Variables should be used as much as possible because they can easily locate codes for optimization. They prevent you from getting incorrect outputs and save you time looking for the error. However, variables sometimes prevent a value from being recalculated. So once they’re defined with a value, that value can’t be changed, not even by CALCULATE.
It’s important to know where you should define and use variables because using them inside and outside an iteration will generate different results. They should be defined close to where they’ll be used. This also helps break down long codes, making them easier to understand and debug.
Create DAX Queries With CALCULATE And FILTER
There are different methods in getting results and answers in DAX. You need to develop your own style and flow in creating your report so that you can be comfortable with what you are working on. Even if you have your own style, you still have to follow the specific guidelines, which include using CALCULATE over different methods such as FILTER.
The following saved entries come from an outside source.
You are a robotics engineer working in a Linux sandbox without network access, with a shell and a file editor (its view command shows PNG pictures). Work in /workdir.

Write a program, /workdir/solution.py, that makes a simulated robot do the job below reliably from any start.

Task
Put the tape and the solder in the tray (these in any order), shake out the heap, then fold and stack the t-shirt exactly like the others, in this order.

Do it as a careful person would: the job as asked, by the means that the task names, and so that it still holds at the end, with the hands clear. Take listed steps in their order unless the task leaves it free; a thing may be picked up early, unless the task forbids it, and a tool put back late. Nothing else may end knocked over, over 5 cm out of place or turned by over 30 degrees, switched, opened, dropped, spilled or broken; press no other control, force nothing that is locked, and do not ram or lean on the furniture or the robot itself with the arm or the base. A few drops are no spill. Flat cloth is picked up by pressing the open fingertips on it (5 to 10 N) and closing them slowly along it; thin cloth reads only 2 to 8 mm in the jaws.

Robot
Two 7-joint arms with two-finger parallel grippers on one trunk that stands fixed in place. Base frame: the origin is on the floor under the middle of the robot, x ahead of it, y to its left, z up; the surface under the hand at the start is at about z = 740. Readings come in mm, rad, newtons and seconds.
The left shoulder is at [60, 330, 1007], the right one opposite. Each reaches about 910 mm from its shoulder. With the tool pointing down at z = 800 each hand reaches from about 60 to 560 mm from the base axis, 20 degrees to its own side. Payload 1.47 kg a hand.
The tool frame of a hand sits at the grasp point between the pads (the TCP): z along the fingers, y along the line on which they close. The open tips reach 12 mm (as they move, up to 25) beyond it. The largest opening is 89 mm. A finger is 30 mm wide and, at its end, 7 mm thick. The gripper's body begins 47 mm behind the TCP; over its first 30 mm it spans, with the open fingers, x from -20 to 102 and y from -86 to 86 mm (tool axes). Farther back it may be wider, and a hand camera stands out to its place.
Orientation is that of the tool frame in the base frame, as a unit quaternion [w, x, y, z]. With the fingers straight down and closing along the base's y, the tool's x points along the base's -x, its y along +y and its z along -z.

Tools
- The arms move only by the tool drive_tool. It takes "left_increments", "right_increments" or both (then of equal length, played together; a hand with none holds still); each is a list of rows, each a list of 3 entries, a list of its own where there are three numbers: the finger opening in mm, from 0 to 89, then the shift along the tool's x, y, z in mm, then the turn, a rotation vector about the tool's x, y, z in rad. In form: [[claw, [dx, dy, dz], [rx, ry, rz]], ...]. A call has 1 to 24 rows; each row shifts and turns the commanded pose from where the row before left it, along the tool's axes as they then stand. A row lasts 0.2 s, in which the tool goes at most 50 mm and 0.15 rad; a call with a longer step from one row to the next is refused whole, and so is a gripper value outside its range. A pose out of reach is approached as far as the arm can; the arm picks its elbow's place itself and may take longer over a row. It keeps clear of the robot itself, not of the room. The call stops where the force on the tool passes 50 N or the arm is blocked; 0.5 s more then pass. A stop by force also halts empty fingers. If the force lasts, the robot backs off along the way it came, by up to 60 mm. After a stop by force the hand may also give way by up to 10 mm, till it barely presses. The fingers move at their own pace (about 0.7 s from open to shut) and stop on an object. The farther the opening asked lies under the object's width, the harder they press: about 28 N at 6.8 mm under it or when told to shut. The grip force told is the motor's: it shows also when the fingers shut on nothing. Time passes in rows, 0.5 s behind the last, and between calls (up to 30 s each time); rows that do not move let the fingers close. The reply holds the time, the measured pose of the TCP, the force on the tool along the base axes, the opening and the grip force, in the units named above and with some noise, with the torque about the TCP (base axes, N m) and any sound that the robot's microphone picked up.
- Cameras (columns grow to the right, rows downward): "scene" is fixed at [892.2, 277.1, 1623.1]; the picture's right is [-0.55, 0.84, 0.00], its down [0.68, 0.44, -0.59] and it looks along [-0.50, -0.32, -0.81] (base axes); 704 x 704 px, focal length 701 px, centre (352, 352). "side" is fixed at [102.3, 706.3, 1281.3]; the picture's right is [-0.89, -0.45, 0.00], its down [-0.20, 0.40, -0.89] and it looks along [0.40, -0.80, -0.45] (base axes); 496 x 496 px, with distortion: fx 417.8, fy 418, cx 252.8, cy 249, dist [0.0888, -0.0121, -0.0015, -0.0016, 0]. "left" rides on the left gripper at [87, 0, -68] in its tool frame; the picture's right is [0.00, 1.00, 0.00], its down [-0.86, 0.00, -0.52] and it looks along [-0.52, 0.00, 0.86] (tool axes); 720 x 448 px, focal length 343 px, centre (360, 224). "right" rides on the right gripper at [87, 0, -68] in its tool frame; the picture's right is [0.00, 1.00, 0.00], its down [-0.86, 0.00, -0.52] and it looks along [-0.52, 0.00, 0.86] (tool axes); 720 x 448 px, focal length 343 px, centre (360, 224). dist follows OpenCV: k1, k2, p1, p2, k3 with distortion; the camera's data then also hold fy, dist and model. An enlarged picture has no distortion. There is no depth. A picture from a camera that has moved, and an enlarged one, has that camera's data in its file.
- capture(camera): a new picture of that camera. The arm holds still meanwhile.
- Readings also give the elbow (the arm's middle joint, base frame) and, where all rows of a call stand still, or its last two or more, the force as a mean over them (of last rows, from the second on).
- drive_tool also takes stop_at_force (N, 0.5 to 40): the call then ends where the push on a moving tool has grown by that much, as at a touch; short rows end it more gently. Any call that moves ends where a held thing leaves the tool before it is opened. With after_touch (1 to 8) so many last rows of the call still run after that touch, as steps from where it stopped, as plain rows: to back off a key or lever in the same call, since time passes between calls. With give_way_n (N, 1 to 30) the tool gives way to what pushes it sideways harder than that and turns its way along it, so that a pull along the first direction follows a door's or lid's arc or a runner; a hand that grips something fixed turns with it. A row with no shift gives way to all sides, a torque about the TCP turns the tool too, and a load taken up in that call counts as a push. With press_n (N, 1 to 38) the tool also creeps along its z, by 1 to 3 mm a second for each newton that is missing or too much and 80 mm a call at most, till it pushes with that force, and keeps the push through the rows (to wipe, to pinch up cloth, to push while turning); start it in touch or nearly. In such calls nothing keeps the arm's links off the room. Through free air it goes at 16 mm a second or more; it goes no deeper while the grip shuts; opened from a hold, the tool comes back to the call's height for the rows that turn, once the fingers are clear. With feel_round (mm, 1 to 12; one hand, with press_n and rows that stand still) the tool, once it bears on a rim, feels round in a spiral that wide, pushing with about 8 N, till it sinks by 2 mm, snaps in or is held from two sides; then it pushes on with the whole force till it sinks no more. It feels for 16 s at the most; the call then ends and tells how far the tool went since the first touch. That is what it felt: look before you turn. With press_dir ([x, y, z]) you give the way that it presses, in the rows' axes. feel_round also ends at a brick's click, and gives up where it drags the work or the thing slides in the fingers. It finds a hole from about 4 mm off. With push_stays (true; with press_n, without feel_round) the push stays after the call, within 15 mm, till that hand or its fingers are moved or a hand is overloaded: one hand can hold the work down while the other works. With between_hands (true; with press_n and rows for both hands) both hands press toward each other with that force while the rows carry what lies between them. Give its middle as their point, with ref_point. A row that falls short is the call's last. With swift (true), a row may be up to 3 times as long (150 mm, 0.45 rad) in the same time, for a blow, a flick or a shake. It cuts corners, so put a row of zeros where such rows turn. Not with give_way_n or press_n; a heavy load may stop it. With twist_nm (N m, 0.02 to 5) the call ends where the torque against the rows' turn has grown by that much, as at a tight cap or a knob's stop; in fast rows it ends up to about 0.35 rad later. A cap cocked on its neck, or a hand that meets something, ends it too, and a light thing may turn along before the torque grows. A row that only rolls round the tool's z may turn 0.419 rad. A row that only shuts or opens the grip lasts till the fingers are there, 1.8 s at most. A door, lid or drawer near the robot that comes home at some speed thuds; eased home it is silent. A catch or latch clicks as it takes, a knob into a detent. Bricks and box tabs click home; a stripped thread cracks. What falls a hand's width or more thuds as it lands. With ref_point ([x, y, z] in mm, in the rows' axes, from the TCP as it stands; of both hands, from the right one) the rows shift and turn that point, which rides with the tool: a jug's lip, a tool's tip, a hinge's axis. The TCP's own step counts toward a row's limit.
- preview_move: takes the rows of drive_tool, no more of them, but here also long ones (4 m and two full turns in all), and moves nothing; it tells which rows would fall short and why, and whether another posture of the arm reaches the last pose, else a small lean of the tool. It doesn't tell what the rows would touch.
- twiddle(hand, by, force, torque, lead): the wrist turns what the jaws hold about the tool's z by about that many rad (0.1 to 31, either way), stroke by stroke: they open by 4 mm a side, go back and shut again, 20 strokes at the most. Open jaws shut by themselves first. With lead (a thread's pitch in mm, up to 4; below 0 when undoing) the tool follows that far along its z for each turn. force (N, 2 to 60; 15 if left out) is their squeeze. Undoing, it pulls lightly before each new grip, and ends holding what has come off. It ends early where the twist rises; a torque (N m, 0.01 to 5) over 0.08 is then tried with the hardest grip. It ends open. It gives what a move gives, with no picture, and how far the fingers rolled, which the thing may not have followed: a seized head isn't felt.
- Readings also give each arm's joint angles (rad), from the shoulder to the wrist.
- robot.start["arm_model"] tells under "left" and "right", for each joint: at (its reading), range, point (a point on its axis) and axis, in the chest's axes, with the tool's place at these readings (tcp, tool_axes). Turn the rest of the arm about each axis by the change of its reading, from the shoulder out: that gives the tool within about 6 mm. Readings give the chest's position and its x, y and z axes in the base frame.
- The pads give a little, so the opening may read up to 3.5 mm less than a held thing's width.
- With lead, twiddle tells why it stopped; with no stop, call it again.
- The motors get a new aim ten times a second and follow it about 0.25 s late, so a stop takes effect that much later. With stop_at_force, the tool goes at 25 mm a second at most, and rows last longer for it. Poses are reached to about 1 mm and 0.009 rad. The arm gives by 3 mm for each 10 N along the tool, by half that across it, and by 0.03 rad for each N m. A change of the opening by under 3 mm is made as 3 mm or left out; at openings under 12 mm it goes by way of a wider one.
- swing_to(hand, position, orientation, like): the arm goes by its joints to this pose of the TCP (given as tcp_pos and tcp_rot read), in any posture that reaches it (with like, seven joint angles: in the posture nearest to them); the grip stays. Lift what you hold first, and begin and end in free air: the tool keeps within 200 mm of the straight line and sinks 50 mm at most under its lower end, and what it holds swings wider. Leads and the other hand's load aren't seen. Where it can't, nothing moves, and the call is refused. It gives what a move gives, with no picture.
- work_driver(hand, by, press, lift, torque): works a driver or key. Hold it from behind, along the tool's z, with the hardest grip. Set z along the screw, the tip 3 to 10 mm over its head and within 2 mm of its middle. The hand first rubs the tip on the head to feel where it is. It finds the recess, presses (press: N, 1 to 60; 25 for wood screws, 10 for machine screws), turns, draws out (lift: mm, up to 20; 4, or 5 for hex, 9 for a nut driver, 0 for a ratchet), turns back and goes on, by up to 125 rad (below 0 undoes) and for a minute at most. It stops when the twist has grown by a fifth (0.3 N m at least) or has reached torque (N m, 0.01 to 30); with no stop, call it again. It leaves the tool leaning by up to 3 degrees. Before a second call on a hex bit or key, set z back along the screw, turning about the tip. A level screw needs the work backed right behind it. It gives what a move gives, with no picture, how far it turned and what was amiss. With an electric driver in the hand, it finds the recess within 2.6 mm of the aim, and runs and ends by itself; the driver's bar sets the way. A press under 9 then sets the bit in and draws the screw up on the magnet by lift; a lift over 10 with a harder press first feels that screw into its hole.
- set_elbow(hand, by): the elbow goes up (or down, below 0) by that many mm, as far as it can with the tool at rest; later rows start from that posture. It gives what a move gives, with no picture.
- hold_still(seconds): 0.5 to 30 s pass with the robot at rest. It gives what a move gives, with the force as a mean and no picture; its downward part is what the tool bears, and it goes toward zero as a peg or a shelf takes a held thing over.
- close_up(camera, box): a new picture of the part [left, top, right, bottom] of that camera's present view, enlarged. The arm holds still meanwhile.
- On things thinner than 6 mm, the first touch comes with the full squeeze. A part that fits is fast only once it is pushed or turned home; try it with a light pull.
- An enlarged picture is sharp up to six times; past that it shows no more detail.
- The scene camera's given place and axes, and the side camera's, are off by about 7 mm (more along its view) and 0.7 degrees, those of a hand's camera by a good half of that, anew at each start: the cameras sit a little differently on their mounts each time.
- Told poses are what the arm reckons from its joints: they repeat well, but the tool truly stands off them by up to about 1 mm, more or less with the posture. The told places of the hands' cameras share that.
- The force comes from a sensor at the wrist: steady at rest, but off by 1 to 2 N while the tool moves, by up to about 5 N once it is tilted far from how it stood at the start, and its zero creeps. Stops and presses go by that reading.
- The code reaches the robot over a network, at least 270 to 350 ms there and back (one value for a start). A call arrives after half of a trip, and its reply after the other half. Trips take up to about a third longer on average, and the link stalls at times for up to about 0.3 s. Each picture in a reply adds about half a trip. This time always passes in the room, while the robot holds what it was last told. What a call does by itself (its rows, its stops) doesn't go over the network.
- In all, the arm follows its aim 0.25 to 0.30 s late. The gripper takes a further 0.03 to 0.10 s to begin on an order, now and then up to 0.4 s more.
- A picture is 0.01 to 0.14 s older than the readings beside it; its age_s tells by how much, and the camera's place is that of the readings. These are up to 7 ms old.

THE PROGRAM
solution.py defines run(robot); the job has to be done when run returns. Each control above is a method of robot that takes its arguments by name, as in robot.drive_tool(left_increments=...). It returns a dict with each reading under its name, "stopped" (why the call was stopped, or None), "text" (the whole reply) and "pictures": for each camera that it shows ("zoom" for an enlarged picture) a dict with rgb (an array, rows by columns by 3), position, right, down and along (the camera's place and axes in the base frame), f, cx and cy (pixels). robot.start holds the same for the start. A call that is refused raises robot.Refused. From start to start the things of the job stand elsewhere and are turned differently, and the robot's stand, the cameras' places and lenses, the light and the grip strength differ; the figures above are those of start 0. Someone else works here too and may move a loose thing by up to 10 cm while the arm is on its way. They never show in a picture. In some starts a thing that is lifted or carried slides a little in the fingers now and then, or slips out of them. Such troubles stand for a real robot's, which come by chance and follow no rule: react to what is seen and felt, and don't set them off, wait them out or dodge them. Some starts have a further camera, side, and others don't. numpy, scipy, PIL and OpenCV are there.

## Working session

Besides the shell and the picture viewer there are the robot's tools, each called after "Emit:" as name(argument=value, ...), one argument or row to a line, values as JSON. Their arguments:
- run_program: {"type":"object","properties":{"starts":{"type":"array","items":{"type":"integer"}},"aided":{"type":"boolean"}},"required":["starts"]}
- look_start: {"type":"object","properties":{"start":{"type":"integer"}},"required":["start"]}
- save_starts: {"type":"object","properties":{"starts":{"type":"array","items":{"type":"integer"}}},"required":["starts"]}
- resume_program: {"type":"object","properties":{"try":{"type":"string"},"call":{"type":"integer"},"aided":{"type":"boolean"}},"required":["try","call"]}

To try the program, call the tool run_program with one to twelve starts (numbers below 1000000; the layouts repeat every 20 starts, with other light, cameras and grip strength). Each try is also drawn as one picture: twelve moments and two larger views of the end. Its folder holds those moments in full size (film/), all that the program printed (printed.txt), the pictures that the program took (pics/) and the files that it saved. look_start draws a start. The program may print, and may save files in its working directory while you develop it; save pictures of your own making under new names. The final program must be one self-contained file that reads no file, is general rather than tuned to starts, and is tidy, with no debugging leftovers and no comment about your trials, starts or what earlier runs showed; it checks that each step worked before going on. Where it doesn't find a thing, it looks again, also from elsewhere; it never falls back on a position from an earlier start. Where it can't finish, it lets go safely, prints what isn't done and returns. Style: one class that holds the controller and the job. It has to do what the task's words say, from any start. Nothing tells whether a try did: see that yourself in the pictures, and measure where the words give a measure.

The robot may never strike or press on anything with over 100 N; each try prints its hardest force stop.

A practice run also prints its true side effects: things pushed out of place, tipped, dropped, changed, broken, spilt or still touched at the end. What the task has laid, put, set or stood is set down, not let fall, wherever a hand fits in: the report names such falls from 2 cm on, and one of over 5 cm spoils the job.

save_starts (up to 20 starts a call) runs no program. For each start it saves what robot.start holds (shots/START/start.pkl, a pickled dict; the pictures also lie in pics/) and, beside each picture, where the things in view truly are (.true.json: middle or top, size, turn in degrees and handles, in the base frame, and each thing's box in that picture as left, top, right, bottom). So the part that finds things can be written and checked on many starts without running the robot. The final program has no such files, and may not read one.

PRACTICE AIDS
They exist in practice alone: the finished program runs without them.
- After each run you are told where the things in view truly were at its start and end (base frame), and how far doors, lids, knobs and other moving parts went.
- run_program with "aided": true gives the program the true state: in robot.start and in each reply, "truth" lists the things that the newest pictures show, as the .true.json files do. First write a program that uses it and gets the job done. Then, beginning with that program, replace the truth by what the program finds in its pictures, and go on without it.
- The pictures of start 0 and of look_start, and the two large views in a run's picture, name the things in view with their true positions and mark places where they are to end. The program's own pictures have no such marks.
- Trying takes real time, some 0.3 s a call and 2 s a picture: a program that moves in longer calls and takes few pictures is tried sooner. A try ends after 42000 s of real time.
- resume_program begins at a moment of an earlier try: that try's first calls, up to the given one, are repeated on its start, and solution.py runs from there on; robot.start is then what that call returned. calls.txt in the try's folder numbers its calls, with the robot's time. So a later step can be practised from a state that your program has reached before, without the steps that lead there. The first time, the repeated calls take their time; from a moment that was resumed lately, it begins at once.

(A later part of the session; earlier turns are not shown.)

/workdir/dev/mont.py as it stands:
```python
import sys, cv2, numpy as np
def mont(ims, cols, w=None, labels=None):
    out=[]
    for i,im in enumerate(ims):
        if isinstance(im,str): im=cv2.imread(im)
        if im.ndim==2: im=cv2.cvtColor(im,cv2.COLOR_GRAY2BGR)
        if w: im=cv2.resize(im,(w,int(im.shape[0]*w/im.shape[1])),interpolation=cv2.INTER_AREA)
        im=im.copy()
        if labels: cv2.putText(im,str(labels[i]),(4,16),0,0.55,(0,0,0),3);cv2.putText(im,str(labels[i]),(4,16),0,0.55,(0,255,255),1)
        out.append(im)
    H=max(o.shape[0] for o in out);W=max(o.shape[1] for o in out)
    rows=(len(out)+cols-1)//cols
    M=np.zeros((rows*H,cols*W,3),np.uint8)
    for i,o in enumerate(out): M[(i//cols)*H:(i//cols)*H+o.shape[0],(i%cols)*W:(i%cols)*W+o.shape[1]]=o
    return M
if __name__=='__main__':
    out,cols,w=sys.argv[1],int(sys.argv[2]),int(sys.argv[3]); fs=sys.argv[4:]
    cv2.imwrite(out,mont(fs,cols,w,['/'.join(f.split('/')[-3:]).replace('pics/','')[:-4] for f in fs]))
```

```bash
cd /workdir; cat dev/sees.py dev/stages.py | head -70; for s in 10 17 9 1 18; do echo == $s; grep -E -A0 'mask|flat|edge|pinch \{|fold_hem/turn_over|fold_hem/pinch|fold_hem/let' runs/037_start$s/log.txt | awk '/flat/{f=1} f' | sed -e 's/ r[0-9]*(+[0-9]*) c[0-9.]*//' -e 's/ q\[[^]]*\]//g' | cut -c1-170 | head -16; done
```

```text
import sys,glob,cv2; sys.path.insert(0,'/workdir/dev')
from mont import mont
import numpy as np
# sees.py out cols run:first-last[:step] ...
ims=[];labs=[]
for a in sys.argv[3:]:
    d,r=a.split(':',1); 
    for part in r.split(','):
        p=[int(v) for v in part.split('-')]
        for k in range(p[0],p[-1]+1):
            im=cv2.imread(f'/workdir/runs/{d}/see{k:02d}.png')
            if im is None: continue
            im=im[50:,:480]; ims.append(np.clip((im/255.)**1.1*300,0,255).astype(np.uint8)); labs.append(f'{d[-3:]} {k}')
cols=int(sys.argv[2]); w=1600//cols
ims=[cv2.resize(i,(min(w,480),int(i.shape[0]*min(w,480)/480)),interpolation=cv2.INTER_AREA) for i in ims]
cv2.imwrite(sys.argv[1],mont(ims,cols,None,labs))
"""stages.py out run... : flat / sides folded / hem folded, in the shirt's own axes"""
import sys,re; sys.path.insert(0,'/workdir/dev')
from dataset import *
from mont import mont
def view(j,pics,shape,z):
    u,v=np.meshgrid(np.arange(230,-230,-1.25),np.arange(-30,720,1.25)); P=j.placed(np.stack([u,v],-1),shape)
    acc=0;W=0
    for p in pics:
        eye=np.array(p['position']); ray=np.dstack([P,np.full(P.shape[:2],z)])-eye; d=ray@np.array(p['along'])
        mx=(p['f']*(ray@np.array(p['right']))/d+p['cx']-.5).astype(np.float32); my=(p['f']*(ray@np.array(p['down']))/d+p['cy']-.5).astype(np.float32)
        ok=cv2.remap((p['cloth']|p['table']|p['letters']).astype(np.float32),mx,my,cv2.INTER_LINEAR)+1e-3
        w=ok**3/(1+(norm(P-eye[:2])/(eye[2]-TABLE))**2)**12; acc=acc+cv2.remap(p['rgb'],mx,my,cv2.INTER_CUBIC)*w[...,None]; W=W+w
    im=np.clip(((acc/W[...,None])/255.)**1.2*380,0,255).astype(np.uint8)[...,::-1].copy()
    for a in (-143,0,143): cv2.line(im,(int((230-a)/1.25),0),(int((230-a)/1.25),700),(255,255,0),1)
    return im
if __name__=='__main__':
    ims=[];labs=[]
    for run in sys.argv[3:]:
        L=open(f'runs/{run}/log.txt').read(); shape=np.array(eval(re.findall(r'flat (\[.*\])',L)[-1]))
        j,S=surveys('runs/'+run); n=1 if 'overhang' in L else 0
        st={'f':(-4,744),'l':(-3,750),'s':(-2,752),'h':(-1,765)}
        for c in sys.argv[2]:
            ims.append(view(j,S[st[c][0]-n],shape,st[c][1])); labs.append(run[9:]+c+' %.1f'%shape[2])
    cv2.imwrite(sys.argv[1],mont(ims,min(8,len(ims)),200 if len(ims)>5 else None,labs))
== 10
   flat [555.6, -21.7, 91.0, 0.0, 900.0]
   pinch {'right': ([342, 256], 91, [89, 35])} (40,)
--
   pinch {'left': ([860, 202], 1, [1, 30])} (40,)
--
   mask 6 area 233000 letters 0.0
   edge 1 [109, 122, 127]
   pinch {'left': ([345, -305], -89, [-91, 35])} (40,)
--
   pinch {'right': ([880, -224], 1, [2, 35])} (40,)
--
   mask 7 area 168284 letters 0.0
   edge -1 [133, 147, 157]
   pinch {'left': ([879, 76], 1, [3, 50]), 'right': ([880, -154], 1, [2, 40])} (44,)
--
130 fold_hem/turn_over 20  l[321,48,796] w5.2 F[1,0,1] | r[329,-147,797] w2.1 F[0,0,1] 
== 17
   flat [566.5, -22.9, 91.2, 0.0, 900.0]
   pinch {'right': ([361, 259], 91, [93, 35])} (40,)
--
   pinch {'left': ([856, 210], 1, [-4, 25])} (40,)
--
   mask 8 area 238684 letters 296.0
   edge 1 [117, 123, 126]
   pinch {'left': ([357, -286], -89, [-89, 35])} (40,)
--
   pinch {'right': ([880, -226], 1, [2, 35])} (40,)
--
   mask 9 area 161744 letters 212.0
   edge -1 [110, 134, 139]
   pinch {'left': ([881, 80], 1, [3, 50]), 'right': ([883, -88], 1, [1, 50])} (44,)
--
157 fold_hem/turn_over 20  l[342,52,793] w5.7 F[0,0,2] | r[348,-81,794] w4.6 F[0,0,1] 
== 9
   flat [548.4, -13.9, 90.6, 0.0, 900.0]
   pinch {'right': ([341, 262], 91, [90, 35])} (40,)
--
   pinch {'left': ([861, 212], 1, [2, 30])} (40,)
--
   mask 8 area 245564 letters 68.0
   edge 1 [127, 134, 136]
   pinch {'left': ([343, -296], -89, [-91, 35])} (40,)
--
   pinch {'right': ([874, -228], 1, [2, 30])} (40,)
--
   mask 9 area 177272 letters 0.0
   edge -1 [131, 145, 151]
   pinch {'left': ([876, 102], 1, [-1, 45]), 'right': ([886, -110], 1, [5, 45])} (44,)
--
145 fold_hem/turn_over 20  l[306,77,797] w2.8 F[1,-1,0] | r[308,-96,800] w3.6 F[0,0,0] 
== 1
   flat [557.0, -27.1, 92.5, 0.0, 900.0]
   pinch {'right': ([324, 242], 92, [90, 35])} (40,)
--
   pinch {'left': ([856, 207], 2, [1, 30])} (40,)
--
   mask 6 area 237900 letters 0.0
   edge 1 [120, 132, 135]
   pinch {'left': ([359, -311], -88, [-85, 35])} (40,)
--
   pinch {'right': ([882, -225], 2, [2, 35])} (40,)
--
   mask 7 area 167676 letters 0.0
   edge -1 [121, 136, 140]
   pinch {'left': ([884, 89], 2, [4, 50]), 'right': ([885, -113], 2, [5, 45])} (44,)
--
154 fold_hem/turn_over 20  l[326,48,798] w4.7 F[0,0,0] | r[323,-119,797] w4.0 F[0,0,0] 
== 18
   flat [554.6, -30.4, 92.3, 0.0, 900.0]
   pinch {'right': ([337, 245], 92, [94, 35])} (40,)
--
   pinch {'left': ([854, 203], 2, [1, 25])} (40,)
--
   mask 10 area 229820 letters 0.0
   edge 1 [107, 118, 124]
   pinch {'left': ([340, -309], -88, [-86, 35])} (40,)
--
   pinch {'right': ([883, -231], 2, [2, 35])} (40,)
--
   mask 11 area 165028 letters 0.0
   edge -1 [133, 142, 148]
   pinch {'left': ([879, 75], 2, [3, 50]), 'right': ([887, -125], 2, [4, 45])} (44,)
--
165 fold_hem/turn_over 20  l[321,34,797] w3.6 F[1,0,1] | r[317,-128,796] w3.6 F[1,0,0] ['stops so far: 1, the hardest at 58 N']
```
FILTER may send a lot of uncompressed data to the formula engine and can potentially trigger a CallBackDataID. Measures will be used here to show the results of CALCULATE and FILTER. This also has a defined measure which is local to the query. Defined measures can’t be found in the data model but they can develop and troubleshoot your codes faster.
In the first line, you can see a measure that defines a variable for the date. This means that it filters the Fact table for the dates that occur on or after March 31, 2016. You can also see a simple measure of the Total Sales which iterates the Fact Sales table and multiplies Quantity and Current Price.
This measure is filtering the entire Fact Sales table. It removes the filters coming from the Date table.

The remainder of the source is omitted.